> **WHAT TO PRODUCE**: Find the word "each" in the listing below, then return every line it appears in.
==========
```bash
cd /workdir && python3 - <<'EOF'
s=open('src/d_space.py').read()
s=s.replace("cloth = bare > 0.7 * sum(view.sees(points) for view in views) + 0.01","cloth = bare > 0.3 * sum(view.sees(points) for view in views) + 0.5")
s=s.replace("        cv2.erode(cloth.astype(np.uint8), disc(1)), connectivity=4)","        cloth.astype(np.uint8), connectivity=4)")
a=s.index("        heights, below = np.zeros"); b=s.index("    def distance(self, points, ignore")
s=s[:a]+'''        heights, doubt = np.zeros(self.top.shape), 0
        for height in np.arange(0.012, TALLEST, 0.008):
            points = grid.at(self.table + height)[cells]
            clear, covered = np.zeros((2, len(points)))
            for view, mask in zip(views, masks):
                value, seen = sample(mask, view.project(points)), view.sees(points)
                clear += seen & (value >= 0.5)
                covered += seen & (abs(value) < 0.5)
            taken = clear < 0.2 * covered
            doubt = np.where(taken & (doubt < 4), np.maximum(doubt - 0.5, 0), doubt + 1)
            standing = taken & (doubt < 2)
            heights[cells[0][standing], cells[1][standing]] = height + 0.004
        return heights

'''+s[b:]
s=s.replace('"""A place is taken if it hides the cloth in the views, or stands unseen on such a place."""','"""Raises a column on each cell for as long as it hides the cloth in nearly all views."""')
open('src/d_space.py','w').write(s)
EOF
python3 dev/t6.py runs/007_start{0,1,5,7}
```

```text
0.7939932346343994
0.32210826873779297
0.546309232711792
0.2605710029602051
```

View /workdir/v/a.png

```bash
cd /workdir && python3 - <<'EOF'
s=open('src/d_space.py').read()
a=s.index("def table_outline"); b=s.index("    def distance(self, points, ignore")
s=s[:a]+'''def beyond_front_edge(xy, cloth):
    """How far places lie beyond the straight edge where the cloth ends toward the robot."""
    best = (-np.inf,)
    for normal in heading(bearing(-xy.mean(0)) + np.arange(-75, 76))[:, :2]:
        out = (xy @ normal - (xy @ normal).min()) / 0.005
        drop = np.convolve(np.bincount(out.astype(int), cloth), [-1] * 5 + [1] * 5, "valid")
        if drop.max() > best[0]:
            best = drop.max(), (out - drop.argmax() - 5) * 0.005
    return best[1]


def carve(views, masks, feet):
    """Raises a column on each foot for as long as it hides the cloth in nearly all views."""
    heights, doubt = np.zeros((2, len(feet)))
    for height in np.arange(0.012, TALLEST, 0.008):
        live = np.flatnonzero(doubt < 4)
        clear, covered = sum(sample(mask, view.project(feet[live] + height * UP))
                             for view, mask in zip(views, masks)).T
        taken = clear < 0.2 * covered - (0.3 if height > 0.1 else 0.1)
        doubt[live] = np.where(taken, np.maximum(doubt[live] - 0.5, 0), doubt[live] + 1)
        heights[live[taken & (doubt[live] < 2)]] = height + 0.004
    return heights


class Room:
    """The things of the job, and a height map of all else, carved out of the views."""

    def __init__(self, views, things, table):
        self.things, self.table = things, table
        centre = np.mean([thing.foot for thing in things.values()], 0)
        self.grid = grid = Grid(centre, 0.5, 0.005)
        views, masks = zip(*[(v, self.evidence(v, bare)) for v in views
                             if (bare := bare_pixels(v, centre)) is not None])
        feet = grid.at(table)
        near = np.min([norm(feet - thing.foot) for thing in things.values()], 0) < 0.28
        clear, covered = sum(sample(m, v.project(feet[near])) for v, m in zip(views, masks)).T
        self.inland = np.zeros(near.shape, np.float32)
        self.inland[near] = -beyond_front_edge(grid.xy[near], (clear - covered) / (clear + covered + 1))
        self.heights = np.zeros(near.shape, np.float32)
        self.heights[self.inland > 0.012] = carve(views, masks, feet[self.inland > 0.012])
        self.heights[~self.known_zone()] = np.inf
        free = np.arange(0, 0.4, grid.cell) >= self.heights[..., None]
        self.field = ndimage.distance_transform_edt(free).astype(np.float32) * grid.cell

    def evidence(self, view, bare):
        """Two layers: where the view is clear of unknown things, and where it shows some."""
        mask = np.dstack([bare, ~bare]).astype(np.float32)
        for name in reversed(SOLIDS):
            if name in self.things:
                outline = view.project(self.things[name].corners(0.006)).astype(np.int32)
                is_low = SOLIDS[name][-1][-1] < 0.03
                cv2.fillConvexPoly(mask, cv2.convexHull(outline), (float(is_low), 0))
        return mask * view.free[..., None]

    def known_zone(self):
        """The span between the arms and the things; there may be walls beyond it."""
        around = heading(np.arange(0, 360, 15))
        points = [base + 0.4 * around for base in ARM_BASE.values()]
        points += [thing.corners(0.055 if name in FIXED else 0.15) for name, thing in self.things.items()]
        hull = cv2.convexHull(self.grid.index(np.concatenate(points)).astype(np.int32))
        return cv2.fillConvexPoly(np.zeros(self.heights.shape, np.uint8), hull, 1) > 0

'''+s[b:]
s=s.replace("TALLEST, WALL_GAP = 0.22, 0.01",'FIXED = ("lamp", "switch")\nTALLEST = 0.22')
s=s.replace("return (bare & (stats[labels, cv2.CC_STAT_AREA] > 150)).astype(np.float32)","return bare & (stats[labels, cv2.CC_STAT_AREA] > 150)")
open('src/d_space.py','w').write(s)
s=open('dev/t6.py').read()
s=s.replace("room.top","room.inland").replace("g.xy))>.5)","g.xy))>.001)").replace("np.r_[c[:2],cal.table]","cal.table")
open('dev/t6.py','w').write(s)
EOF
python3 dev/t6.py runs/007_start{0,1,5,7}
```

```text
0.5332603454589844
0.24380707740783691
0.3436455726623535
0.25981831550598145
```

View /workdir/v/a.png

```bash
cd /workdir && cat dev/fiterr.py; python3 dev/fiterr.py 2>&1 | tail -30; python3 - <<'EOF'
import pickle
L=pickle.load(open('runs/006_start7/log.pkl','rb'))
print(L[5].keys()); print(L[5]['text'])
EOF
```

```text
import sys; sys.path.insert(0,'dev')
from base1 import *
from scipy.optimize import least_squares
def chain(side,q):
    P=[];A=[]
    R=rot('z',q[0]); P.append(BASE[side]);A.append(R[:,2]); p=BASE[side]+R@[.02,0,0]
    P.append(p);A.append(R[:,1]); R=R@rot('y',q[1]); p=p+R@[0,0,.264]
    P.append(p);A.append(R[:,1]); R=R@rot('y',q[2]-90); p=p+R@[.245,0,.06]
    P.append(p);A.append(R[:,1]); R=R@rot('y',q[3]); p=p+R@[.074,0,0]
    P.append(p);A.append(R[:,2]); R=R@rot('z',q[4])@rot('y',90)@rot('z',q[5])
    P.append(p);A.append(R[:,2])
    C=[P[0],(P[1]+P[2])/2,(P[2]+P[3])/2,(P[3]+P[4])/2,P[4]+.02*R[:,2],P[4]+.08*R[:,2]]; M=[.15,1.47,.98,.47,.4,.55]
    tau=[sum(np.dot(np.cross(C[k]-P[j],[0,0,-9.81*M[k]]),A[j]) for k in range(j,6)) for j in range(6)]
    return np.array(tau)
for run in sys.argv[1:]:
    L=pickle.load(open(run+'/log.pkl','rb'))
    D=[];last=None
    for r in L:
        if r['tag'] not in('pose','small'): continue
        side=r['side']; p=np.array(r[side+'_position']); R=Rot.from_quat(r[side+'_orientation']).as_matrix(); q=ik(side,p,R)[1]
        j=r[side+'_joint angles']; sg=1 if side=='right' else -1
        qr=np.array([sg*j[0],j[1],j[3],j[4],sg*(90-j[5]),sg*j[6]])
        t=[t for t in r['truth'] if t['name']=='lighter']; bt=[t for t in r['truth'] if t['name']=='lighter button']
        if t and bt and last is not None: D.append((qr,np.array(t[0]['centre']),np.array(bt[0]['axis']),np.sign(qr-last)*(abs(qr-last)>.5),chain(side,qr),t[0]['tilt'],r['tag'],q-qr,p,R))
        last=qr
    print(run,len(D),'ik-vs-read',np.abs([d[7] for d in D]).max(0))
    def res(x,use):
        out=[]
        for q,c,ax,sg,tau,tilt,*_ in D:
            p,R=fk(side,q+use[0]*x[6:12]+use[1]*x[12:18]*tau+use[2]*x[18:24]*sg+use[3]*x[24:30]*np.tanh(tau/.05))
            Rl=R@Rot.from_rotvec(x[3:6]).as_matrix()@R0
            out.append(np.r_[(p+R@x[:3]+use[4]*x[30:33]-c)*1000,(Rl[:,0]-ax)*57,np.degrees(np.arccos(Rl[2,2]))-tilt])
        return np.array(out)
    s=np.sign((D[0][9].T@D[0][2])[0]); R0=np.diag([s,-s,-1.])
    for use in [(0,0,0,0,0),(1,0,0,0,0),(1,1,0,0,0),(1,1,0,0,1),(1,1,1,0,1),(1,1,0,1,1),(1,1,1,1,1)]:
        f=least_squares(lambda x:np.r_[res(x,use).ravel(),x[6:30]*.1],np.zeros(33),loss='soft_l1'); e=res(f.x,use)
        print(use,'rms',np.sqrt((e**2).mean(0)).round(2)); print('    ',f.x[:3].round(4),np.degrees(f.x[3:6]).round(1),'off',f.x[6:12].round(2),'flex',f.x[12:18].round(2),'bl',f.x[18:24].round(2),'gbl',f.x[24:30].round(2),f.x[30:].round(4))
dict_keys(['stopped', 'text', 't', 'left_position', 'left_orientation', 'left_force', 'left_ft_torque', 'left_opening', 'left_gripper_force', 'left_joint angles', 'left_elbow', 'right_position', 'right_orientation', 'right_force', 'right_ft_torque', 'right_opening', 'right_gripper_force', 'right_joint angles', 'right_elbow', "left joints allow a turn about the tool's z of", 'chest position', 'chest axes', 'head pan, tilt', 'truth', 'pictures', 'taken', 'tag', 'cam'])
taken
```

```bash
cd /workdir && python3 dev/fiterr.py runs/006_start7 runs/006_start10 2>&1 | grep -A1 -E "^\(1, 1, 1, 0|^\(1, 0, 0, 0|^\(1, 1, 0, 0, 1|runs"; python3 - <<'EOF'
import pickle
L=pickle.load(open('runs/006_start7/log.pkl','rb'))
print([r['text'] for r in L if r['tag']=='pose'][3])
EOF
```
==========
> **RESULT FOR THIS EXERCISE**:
s=s.replace('"""A place is taken if it hides the cloth in the views, or stands unseen on such a place."""','"""Raises a column on each cell for as long as it hides the cloth in nearly all views."""')
    """Raises a column on each foot for as long as it hides the cloth in nearly all views."""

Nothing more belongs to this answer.